Medi-Cal now covers some 13 million Californians — about one-third of the state’s population. Some 80 percent of Medi-Cal enrollees are covered by managed care plans. The UC health systems are under pressure to offer basic health care for many of these new enrollees while still maintaining their role as prestigious providers of cutting-edge medical treatments.
Yet for some patients, losing UC Davis means being cut off from health care providers they know and trust. Love’s knee is hurting again — but she can’t go back to UC Davis for care.
“I know they got tired of my face, because I would go back and back and back [to] find out what’s going on,” Love said of her conversations with UC Davis. “Are you guys really just throwing me out just like that?” she said she told them.
Love’s advocates at Legal Services of Northern California say they have helped dozens of Medi-Cal patients in similar situations since January 2015.
“[It’s] very traumatic for these clients,” said Amy Williams, the nonprofit’s deputy director. They have very complex medical conditions, she said, and some have needed emergency room treatment while trying to find alternative care.
“It’s making low-income people feel like they’re ‘less-than,’” Williams said.
UC Davis officials said in a written statement that Medi-Cal enrollees make up the largest proportion of patients who visit their health system. UC Davis’ current Medi-Cal managed care contracts emphasize “specialty care services, but could include primary care,” they said.
Even students at UC Davis School of Medicine are weighing in. More than 140 medical students signed a letter to UC Davis and UC health system administrators, urging them to reinstate primary care for Medi-Cal patients.
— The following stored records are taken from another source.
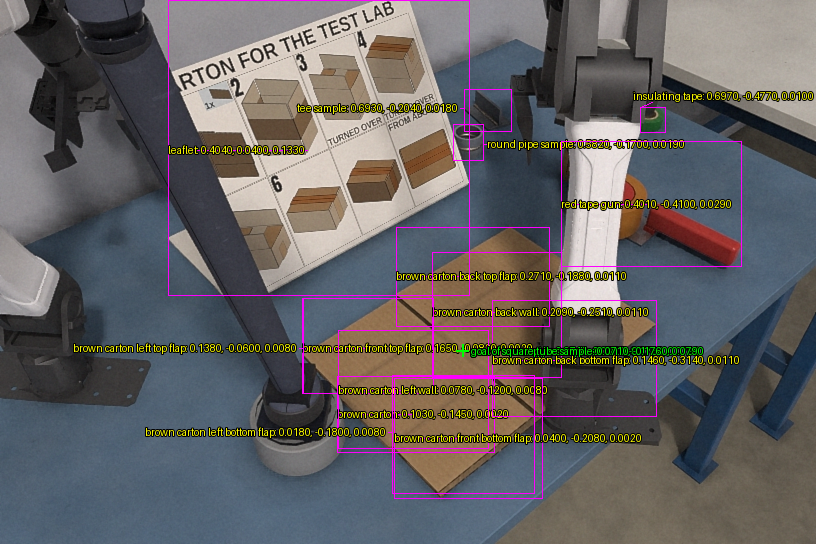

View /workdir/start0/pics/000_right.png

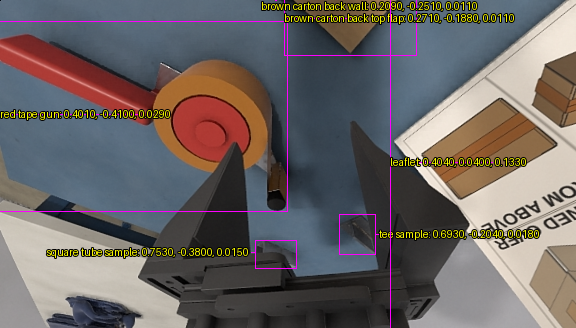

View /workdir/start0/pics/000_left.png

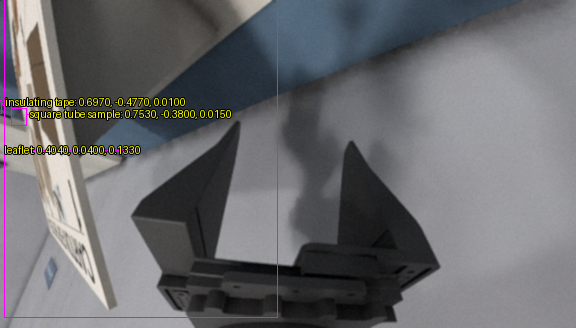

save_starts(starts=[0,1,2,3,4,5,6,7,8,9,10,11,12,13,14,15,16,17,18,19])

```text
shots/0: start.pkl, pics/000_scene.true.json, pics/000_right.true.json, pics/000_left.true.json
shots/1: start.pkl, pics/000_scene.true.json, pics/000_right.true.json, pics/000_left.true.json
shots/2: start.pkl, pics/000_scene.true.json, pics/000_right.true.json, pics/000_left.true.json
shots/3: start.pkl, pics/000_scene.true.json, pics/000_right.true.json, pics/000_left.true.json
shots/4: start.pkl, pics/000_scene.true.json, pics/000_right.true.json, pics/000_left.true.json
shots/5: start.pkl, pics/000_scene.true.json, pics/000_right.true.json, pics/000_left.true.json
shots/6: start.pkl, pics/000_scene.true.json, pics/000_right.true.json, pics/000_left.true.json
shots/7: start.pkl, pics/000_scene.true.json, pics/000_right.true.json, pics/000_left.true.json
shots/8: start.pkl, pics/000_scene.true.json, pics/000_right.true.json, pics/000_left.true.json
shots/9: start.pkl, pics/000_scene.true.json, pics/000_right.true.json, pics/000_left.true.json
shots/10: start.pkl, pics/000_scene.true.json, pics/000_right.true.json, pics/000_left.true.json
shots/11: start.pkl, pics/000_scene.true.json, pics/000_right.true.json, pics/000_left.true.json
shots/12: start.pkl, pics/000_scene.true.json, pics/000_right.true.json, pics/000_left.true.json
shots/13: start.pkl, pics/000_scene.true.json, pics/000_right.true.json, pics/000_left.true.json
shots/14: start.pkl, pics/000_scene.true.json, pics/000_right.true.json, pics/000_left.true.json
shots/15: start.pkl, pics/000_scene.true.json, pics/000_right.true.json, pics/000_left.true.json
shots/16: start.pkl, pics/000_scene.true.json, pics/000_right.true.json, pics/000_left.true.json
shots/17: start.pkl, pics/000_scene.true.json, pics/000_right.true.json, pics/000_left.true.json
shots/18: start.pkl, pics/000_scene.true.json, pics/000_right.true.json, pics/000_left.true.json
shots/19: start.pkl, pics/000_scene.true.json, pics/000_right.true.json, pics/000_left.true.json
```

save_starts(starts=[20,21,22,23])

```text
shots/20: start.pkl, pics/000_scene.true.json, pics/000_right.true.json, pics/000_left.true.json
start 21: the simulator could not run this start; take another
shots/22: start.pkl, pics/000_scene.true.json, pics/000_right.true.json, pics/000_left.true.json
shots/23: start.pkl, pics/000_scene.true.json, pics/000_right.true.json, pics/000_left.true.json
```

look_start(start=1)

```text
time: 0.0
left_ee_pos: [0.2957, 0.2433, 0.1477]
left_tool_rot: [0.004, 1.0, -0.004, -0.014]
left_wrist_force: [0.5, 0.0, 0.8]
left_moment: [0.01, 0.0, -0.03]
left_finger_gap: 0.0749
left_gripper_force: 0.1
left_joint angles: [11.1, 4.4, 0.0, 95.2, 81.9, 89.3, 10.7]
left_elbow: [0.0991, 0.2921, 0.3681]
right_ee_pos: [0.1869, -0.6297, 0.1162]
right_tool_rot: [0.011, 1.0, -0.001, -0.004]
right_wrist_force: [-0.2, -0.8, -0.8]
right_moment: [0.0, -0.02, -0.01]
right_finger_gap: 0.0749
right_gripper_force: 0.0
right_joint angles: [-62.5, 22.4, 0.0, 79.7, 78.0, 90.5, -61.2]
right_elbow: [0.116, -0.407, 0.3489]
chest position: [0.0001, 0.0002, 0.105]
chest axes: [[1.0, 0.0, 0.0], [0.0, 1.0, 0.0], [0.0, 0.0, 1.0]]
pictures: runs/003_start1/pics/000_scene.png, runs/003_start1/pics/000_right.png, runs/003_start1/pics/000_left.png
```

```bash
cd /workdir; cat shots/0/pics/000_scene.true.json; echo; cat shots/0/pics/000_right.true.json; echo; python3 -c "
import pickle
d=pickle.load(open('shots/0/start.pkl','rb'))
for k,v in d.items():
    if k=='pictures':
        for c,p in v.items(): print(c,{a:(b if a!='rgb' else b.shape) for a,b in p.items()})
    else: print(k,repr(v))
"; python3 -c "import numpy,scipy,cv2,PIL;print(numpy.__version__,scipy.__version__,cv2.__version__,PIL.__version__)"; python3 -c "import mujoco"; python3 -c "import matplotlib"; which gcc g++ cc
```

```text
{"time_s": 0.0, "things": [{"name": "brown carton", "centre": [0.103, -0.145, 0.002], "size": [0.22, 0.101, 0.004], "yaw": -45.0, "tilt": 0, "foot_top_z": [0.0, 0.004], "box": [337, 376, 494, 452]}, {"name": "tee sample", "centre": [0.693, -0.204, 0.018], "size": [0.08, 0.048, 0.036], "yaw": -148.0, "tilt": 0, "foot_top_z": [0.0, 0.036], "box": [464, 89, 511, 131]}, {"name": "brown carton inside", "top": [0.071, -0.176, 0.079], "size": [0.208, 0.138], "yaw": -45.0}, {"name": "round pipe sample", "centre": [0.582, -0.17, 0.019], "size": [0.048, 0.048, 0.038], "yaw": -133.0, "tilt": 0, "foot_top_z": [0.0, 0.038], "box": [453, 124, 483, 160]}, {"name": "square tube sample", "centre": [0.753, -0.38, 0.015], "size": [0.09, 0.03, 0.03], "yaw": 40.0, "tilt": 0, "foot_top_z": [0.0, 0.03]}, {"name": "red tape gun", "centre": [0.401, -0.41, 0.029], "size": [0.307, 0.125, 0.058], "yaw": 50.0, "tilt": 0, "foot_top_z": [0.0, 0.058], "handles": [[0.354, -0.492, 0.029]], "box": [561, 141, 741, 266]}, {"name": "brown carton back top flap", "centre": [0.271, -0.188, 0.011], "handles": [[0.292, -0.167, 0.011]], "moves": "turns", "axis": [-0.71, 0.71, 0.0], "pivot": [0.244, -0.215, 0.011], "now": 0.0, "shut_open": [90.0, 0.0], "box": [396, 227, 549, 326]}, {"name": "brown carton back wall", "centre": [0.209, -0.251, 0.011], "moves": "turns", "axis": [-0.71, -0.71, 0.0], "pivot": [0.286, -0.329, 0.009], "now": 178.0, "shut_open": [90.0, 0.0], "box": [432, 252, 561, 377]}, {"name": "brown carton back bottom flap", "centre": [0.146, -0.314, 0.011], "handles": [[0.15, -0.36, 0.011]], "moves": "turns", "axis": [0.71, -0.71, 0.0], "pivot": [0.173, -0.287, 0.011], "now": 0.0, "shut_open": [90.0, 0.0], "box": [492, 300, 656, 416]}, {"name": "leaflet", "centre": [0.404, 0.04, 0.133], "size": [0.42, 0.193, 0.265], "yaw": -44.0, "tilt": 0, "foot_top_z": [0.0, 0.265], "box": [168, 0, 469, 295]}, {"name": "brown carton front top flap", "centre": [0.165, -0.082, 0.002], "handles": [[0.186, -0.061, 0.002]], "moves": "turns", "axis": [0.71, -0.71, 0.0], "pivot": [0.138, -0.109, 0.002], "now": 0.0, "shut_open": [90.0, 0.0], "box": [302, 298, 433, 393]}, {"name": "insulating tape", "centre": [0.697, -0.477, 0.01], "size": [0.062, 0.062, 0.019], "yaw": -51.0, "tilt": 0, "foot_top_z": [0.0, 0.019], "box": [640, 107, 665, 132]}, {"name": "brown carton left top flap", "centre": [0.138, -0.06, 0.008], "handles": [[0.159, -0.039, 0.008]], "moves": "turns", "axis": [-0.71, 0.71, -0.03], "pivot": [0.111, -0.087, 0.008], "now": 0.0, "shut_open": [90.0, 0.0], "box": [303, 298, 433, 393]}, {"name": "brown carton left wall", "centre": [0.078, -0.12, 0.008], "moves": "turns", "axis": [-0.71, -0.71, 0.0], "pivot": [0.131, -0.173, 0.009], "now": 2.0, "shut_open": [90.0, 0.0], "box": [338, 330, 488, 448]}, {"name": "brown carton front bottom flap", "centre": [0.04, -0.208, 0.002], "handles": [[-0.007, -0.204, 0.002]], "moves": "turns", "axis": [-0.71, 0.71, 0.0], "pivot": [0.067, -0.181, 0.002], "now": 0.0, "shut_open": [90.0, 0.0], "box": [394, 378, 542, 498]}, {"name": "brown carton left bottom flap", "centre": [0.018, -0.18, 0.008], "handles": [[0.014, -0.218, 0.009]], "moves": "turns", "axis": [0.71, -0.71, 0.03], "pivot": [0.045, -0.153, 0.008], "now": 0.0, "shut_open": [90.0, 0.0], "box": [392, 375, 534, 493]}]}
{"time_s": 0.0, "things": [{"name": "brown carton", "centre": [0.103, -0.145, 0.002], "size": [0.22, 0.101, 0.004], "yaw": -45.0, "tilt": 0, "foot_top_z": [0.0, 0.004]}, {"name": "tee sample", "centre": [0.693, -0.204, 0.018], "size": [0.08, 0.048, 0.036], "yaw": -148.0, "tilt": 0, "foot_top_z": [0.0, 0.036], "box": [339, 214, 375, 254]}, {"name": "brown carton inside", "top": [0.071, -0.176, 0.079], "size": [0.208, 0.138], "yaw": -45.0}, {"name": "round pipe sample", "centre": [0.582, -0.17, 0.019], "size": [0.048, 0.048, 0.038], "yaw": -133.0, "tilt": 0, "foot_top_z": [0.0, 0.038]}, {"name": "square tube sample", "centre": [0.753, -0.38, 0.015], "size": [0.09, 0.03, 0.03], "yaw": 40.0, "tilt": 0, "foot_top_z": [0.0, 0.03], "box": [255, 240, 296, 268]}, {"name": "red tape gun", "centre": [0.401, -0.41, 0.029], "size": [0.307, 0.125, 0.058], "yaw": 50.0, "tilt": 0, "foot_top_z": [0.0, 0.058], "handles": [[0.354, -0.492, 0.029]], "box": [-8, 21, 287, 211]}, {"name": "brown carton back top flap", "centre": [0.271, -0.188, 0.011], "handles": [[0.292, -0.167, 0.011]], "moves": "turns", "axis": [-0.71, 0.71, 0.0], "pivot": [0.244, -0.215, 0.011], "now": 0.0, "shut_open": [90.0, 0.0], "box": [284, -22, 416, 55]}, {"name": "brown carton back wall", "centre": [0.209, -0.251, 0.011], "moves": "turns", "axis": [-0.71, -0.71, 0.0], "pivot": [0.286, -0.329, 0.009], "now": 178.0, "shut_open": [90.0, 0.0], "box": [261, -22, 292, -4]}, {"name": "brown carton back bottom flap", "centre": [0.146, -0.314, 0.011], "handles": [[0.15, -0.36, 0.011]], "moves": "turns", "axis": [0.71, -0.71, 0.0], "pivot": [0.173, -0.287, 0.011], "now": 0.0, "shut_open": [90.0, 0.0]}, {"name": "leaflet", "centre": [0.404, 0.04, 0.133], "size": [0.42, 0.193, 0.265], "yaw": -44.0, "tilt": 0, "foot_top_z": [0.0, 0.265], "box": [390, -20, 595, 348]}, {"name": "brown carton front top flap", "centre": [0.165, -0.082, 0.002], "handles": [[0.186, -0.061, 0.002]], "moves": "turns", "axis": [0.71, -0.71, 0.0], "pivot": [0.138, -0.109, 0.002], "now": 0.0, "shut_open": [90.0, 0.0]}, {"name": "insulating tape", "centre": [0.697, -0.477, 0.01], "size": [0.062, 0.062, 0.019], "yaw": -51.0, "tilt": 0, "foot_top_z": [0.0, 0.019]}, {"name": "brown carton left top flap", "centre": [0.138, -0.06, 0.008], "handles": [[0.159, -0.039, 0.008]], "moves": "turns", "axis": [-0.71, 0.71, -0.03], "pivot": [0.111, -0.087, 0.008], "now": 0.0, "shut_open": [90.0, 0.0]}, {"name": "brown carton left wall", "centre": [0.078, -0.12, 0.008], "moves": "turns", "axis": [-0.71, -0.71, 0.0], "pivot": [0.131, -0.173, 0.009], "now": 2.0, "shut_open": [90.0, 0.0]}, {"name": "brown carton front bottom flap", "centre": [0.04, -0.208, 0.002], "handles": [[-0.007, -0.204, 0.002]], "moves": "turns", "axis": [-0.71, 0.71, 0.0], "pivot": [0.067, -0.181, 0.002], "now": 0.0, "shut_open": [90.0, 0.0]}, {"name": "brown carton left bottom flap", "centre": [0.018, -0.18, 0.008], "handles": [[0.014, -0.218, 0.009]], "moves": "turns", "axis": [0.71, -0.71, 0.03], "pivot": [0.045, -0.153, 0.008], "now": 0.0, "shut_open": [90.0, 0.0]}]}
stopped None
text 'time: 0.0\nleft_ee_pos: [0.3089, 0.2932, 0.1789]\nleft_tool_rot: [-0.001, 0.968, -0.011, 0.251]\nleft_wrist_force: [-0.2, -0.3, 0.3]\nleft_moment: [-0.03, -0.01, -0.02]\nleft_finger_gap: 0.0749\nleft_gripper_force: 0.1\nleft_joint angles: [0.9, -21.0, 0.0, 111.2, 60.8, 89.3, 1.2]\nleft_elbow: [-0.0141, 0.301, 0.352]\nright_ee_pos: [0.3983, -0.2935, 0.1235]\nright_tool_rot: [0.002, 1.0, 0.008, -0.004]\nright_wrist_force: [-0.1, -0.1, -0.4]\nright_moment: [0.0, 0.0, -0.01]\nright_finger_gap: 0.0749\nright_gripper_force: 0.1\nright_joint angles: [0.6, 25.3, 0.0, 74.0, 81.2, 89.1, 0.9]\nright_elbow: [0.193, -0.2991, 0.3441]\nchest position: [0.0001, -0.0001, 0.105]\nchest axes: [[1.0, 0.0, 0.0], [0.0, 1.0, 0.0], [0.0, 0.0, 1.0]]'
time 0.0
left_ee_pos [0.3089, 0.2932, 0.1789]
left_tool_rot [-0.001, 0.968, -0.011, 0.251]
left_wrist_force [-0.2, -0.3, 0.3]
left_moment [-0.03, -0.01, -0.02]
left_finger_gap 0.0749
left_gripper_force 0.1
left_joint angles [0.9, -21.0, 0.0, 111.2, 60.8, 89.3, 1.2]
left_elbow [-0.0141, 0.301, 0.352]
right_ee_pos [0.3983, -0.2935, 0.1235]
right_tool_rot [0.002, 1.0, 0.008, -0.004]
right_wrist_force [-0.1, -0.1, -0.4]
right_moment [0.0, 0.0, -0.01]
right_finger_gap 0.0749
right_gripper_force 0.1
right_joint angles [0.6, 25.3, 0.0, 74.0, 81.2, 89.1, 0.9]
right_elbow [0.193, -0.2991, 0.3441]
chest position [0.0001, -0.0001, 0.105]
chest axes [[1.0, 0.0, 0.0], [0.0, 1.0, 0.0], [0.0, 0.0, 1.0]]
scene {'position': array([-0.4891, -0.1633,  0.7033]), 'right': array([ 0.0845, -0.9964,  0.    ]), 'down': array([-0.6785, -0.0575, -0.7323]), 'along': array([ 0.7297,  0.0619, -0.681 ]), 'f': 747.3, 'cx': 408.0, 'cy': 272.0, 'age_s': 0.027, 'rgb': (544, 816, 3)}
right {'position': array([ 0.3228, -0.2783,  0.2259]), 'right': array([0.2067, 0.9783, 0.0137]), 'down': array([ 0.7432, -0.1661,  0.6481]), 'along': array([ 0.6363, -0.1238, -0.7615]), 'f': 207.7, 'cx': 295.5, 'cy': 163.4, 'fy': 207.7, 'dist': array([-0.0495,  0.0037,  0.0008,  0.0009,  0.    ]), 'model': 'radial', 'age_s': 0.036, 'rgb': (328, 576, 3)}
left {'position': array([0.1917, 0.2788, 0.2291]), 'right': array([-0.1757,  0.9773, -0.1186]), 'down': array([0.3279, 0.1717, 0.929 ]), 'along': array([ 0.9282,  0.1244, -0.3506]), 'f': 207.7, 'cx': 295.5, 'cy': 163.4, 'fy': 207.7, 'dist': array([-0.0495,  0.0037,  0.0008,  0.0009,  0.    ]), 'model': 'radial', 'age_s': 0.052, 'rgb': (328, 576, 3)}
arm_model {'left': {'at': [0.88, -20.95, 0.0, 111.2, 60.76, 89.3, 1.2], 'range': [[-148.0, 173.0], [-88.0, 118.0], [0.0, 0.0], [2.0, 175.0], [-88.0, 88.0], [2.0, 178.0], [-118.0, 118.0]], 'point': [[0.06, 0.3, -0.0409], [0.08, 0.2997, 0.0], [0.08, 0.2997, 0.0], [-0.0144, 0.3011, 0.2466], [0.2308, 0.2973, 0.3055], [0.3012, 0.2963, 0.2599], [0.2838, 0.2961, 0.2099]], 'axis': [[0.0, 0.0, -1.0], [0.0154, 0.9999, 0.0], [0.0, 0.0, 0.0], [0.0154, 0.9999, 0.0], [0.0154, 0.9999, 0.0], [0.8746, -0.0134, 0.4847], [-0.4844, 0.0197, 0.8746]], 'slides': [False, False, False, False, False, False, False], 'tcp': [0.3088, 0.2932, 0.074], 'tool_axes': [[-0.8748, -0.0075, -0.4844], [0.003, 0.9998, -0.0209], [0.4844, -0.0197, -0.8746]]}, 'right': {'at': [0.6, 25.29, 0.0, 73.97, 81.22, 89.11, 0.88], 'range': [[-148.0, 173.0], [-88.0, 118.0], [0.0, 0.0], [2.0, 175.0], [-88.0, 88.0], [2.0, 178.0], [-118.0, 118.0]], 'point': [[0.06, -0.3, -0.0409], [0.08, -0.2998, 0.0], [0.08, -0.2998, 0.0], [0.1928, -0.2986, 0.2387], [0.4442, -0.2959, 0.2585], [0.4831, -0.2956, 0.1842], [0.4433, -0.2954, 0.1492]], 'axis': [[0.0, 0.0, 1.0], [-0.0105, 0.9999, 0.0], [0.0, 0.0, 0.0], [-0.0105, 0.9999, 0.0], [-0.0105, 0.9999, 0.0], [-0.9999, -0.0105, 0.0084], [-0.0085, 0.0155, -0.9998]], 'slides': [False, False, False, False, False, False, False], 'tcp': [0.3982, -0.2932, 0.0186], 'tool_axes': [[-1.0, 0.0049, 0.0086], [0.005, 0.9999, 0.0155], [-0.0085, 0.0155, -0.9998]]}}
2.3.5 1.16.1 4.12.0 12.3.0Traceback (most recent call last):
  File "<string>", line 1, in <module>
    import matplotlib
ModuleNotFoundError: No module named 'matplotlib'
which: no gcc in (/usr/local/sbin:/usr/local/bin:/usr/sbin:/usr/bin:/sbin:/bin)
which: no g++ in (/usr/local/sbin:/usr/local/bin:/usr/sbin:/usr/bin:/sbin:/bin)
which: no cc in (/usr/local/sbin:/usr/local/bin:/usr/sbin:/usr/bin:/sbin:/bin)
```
“Without primary care Medi-Cal [patients] being served at our hospital, many students feel that we no longer can uphold our institutional mission and remain a top primary care school,” they wrote. “UC Davis, historically a beacon to poor families in one of the neediest areas of Sacramento, now stands out in its unwillingness to provide basic care for its neighbors.”
Dr. John Stobo, executive vice president of UC Health, said “no matter how you want to slice and dice [the] data, the UC system as a whole is either the first, second or third biggest provider of Medi-Cal services in the state.”
State Sen. Richard Pan (D-Sacramento), a former UC Davis pediatrician who treated Medi-Cal patients, said that contracting with Medi-Cal health plans sets an example for medical students.
“It’s very concerning when the UC, which is a … public teaching institution, is not fulfilling a mission,” Pan said. “If a public institution can’t take care of people under public health coverage, then [UC Davis needs] to stand up and say, ‘You know what, legislature, governor? We need to raise the [Medi-Cal] rates.’”
Legal Services of Northern California’s Williams said she understands that UC Davis can’t contract with all Medi-Cal plans because of the low reimbursement rates. But, she says, the contracts for primary care “can’t look like zero.”
Some of her clients who were cut off from services at UC Davis a year and a half ago are “still suffering” in their search for services elsewhere, Williams said.
And Love, nearly two years after her knee surgery at UC Davis, said she’s still trying to find the care she needs to fully recover.
“They don’t even want to see if I’m ok,” says Love of her former medical provider. “You throw a patient away for a dollar?”
CLARIFICATION: An earlier version of this story stated that the UC Davis Health System has a mandate to serve the poor. The story now replaces the word “mandate” with “mission” and attributes the statement to consumer advocates. The story also has been updated with comments from the University of California on the termination of the Health Net contract.